I was not expecting to see values like 23, 24, 25, 32, 30, 33. I am pretty sure I am overlooking something, but what is it?

Answer 1

It looks to me as though comparison_count_averages is the thing that should be increasing as $O(n^2)$. In printing out diffs, I think that you are actually printing out the derivative of comparison_count_averages .... and hence this looks like it is increasing linearly!

More formally: You have lists of length $x$ and the number of comparisons is bounded above by $f(x) = m x^2$ for some $k>0$. You are plotting out $f(k+1) - f(k)$ at successive integers k. But this is a rough approximation to $f'(x)$ via $$ f'(x) \approx \frac{f(k+1) - f(k)}{(k+1) - (k)} = f(k+1) - f(k) $$ and $f'(x) = 2mx$ which is a linear function.

As further empirical testing

When I initialize rand_ints to be a strictly increasing list by changing line 4 to:

rand_ints = list(range(0, list_size))

I get comparison_count_averages as

[0.0, 0.0, 1.0, 2.0, 3.0, 4.0, 5.0, 6.0, 7.0, 8.0, 9.0, 10.0, 11.0, 12.0, 13.0, 14.0, 15.0, 16.0, 17.0, 18.0, 19.0, 20.0, 21.0, 22.0, 23.0]

and diffs as

[0, 1, 1, 1, 1, 1, 1, 1, 1, 1, 1, 1, 1, 1, 1, 1, 1, 1, 1, 1, 1, 1, 1]

These results are consistent with a best-case runtime complexity of $O(n)$.

Likewise when I initialize rand_ints to be a strictly decreasing list by changing line 4 to:

rand_ints = list(range(list_size, 0, -1))

I get comparison_count_averages as

[0.0, 0.0, 2.0, 6.0, 12.0, 20.0, 30.0, 42.0, 56.0, 72.0, 90.0, 110.0, 132.0, 156.0, 182.0, 210.0, 240.0, 272.0, 306.0, 342.0, 380.0, 420.0, 462.0, 506.0, 552.0]

and diffs as

[0, 2, 4, 6, 8, 10, 12, 14, 16, 18, 20, 22, 24, 26, 28, 30, 32, 34, 36, 38, 40, 42, 44]

These results are consistent with a worst-case runtime complexity of $O(n^2)$.

Finally changing line 4 back to initializing a list of random elements

rand_ints = random.sample(range(0, list_size), list_size)
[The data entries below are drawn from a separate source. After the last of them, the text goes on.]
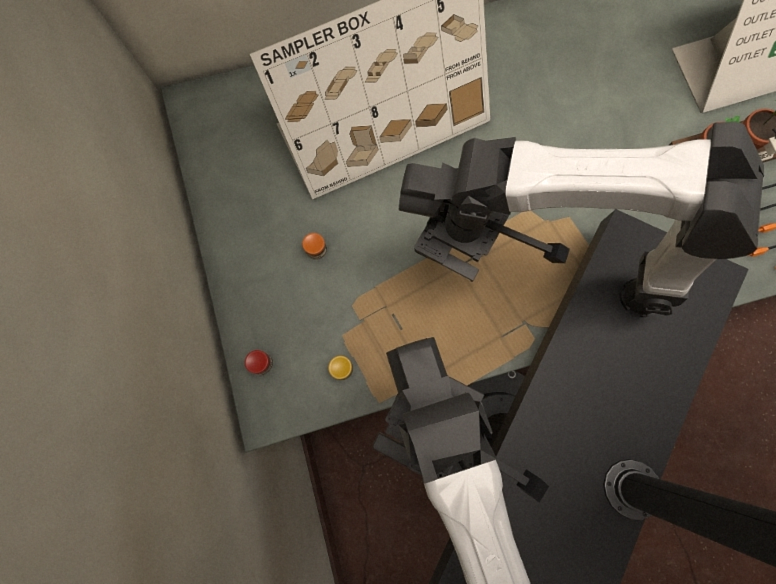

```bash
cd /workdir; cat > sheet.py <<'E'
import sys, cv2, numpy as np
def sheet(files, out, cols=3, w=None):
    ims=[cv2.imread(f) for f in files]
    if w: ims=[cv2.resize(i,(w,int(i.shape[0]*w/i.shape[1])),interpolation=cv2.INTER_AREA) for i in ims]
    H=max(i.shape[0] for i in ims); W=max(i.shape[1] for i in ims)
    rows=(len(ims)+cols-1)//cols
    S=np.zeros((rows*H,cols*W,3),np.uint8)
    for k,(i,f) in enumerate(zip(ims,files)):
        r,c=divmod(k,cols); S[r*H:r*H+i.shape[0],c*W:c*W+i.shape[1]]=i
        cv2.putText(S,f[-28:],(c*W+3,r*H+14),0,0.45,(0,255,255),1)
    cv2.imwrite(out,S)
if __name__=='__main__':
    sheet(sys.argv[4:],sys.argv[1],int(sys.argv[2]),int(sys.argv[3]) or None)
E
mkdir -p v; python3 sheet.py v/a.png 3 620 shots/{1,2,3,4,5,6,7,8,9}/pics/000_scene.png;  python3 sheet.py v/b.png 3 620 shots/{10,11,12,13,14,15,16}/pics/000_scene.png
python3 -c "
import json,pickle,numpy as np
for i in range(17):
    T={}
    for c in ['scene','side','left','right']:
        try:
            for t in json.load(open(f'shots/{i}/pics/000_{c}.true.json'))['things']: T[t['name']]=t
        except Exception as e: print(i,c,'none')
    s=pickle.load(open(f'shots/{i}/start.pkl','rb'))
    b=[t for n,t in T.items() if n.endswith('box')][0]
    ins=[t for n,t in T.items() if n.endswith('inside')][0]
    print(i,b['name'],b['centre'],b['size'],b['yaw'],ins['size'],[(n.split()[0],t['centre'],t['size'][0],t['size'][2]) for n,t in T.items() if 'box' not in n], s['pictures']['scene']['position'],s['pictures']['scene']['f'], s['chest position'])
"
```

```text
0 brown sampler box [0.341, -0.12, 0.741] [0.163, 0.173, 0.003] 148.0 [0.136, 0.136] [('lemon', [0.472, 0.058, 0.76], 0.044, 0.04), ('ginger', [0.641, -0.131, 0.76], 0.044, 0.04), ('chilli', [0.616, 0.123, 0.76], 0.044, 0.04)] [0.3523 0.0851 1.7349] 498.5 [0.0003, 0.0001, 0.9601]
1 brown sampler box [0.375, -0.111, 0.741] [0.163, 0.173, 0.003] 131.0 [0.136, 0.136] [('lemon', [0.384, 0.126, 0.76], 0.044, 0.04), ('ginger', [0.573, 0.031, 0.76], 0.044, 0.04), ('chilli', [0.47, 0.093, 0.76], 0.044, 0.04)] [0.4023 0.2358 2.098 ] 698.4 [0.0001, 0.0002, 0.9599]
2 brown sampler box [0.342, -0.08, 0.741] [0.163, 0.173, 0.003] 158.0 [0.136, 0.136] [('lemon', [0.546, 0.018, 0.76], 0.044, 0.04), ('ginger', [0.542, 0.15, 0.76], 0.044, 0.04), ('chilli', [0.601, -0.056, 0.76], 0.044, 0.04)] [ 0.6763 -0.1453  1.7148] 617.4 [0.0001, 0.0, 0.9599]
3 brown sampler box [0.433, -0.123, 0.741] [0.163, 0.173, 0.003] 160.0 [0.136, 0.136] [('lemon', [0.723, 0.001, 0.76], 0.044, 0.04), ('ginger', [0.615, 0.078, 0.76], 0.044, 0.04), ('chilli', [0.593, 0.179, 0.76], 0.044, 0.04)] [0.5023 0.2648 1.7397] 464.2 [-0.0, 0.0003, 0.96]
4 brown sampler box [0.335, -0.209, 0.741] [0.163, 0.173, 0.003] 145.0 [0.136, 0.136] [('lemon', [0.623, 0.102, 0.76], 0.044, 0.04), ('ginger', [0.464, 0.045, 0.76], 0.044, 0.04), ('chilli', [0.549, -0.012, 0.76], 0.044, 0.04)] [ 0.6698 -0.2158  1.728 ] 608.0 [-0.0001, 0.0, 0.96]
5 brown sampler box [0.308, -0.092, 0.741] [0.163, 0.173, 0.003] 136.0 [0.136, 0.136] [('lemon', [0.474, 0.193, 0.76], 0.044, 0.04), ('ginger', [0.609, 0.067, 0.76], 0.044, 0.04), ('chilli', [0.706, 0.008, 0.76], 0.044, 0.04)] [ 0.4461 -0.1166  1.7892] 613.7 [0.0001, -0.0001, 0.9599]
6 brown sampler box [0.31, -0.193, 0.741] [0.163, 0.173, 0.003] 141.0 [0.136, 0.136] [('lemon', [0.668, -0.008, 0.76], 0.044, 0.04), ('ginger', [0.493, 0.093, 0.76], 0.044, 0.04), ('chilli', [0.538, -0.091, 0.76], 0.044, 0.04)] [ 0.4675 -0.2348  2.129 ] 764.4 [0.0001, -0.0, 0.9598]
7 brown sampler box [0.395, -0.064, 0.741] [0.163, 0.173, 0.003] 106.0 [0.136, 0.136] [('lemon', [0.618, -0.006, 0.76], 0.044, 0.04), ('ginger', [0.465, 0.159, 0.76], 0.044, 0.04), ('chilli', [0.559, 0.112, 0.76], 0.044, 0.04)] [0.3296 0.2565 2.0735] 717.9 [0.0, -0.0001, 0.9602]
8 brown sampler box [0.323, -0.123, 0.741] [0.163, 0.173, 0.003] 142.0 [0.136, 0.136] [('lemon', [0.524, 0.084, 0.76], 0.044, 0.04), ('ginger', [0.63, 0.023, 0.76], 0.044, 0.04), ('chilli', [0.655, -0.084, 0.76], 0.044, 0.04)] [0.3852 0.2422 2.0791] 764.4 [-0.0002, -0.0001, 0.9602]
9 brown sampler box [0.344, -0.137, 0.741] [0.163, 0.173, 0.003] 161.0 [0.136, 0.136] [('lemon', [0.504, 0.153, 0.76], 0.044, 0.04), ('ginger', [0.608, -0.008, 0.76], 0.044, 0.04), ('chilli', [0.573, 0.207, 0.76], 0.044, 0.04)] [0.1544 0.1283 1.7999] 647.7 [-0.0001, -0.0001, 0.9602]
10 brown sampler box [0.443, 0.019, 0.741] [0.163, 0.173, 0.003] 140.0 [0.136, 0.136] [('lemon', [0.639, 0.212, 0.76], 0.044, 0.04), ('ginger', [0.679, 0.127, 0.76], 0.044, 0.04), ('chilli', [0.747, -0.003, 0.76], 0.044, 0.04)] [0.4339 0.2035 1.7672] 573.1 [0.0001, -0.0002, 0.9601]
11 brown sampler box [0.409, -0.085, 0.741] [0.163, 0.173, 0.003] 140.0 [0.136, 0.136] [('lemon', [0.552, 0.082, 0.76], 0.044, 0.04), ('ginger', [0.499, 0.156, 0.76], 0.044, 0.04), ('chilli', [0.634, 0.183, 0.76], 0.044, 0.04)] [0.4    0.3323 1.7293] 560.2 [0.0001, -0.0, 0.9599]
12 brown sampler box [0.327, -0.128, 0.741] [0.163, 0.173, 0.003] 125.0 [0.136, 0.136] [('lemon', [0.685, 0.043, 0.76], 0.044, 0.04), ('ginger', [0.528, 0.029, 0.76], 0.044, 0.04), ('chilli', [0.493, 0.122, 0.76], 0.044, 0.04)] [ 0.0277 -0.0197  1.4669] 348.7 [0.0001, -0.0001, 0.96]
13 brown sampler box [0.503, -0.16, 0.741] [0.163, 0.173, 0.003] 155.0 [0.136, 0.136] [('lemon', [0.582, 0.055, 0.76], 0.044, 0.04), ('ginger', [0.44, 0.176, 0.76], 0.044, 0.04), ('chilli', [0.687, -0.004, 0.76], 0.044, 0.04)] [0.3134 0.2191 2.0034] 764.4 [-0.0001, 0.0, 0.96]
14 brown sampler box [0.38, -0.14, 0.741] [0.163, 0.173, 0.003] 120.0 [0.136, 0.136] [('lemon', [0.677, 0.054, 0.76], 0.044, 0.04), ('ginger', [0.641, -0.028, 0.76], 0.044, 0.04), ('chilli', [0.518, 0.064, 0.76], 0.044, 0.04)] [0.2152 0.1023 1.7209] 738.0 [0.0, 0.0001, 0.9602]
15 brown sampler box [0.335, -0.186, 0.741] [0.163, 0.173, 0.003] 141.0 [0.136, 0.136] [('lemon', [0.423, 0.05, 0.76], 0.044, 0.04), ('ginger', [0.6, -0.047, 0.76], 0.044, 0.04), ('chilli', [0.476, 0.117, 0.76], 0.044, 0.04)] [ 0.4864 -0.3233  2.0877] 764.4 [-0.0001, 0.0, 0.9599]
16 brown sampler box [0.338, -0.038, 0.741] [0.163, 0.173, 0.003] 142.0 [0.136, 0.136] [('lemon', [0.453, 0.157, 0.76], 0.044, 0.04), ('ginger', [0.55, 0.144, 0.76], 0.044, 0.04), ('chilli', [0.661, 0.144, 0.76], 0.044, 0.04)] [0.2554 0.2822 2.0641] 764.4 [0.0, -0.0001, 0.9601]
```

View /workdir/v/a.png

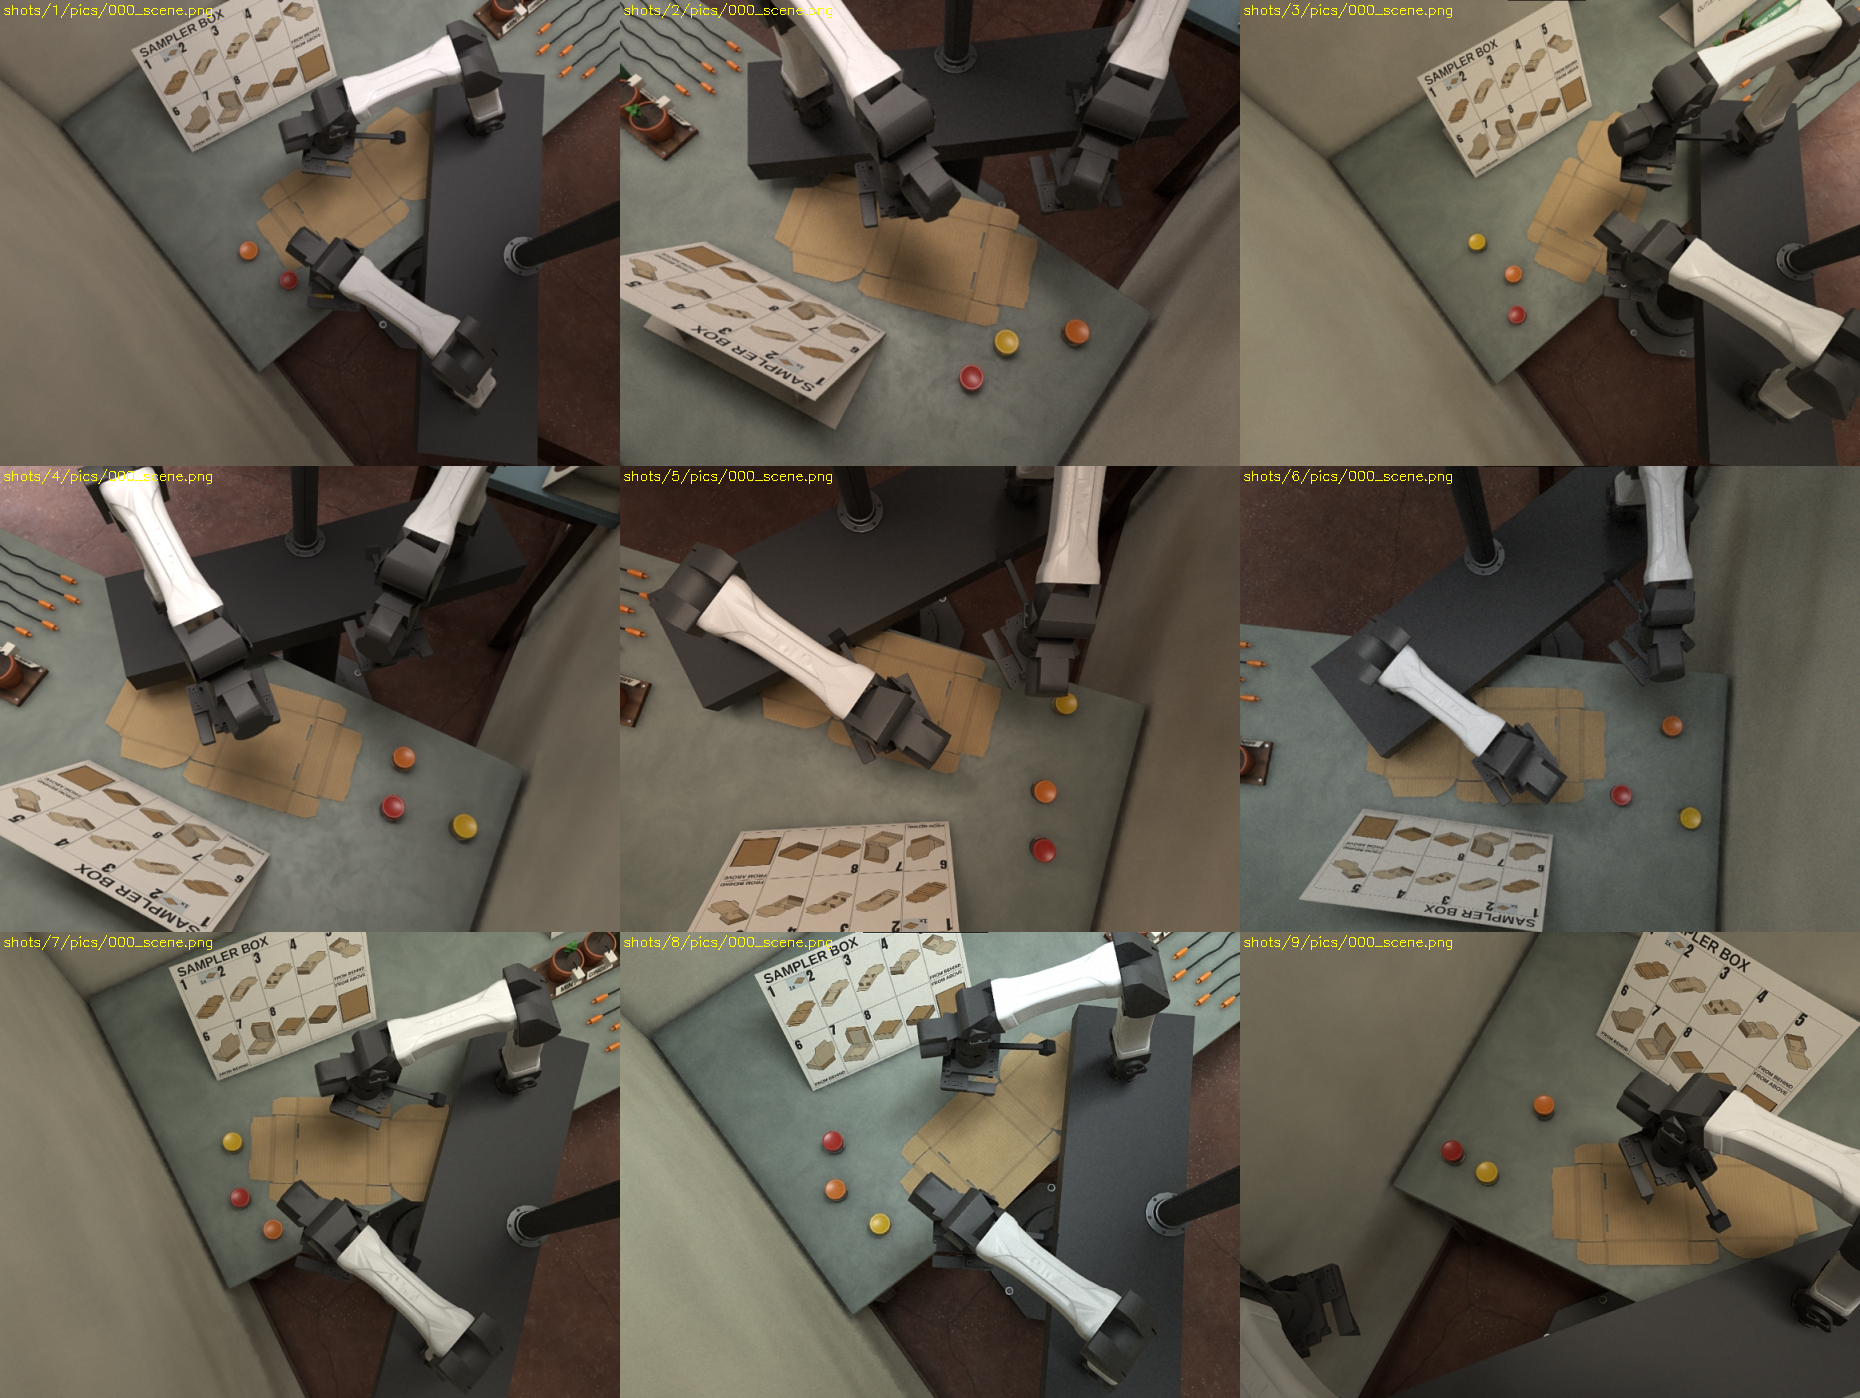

and then running over larger lists (lines 24-35):

# sort_up_to_list_of_size = 25
number_of_sorts_per_list_length = 400
# list_lengths = range(1,25,1) # original
list_lengths = range(5,100,5)

# for i in range(sort_up_to_list_of_size):
for n in list_lengths:
    comparison_count = 0
    for j in range(number_of_sorts_per_list_length):
        comparison_count = comparison_count + bubble_sort(n)
    comparison_count_averages.append(comparison_count / number_of_sorts_per_list_length)
#    list_size = list_size + 1

I get comparison_count_averages (in one run, is not deterministic as the lists are random) as

[14.48, 66.105, 162.89, 304.5225, 485.22, 714.3425, 1003.0, 1315.7625, 1670.46, 2089.115, 2547.45, 3047.94, 3614.56, 4200.375, 4872.715, 5581.9425, 6260.94, 7082.175, 7931.015]

and diffs as

[51, 96, 141, 180, 229, 288, 312, 354, 418, 458, 500, 566, 585, 672, 709, 678, 821]

These results are consistent with an average-case runtime complexity of $O(n^2)$.